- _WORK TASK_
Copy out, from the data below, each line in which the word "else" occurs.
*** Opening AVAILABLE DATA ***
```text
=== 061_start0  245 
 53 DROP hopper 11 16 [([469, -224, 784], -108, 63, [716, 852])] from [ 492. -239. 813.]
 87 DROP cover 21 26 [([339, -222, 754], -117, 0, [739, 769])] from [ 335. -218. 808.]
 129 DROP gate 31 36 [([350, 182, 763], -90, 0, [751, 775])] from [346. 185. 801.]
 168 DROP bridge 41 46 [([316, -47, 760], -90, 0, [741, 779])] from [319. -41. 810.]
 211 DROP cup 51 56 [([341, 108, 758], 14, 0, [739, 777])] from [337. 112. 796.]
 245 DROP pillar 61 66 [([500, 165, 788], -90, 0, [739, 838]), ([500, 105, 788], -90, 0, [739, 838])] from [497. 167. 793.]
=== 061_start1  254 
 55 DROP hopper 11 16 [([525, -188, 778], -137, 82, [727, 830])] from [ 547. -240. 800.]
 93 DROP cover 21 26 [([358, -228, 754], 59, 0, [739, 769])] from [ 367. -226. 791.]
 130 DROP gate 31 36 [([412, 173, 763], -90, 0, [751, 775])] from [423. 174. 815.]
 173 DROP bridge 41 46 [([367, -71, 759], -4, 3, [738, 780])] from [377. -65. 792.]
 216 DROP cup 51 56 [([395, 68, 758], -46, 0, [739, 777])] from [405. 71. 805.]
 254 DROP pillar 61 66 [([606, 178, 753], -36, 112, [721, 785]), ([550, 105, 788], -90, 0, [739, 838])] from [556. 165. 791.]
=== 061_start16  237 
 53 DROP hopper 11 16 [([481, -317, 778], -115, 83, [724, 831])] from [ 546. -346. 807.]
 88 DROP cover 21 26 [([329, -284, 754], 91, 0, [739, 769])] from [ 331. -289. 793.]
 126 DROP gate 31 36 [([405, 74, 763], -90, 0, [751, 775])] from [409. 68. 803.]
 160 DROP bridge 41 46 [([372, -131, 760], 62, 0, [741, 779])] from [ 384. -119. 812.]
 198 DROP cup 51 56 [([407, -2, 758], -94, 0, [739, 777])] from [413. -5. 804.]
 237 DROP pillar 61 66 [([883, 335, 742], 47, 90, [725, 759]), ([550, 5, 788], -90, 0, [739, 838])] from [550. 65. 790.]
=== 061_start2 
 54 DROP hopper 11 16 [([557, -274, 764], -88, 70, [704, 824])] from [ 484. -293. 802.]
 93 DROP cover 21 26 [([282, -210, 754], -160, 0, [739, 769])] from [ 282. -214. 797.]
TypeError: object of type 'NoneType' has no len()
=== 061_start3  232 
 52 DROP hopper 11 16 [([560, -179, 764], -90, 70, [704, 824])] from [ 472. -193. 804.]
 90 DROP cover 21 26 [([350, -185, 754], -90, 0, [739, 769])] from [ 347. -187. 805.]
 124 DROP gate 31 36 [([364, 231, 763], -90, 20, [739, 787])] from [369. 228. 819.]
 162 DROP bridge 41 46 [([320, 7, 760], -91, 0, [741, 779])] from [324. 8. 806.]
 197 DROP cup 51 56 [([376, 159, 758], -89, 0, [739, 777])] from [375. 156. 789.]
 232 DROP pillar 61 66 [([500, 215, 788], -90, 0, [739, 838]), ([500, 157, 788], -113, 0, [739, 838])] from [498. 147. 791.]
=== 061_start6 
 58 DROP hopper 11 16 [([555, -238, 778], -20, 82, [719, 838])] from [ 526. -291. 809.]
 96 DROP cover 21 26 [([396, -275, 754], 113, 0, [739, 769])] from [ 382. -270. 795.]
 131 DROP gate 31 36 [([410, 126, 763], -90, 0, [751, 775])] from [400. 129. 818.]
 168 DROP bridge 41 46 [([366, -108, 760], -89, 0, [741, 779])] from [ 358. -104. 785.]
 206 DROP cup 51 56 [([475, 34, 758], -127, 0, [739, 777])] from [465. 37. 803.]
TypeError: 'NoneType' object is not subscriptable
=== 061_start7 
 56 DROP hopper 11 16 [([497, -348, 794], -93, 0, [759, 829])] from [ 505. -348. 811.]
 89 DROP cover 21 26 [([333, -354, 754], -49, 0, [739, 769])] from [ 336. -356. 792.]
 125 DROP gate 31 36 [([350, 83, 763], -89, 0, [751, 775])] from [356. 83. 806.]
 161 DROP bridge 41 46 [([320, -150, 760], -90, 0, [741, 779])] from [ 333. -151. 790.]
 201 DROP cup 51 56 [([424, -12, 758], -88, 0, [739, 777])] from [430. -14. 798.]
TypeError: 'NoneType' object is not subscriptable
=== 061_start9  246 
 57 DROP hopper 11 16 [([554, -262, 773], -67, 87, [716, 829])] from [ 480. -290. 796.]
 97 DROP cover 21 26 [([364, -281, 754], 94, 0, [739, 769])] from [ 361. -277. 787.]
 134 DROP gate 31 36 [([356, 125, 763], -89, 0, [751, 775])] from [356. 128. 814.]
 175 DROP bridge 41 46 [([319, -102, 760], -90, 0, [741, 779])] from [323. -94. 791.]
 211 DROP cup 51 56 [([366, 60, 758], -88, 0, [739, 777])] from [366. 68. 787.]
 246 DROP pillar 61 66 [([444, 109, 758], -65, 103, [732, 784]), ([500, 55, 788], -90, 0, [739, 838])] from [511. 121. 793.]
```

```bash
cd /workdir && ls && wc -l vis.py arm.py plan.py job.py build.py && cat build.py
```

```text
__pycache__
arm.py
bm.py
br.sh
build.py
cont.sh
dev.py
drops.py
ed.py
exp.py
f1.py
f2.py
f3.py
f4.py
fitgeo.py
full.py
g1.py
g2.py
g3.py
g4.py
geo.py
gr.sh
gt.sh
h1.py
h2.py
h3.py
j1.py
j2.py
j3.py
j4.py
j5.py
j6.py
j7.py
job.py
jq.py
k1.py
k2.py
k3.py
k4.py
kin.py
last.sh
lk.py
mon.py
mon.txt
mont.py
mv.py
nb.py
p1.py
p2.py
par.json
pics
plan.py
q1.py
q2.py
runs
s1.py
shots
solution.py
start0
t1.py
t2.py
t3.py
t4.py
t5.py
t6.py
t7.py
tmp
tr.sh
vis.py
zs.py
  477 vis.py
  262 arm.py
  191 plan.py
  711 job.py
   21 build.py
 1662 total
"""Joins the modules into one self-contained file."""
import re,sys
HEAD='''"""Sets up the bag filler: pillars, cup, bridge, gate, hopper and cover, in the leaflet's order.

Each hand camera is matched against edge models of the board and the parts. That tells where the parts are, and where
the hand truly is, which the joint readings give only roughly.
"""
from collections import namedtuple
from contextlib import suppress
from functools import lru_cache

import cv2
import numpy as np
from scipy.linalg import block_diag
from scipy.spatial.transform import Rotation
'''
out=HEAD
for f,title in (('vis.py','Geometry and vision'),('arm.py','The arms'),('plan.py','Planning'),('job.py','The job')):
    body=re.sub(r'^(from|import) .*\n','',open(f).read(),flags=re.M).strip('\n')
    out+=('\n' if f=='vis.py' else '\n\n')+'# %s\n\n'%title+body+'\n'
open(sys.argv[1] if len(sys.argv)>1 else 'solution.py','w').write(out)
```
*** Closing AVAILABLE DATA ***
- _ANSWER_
    out+=('\n' if f=='vis.py' else '\n\n')+'# %s\n\n'%title+body+'\n'
open(sys.argv[1] if len(sys.argv)>1 else 'solution.py','w').write(out)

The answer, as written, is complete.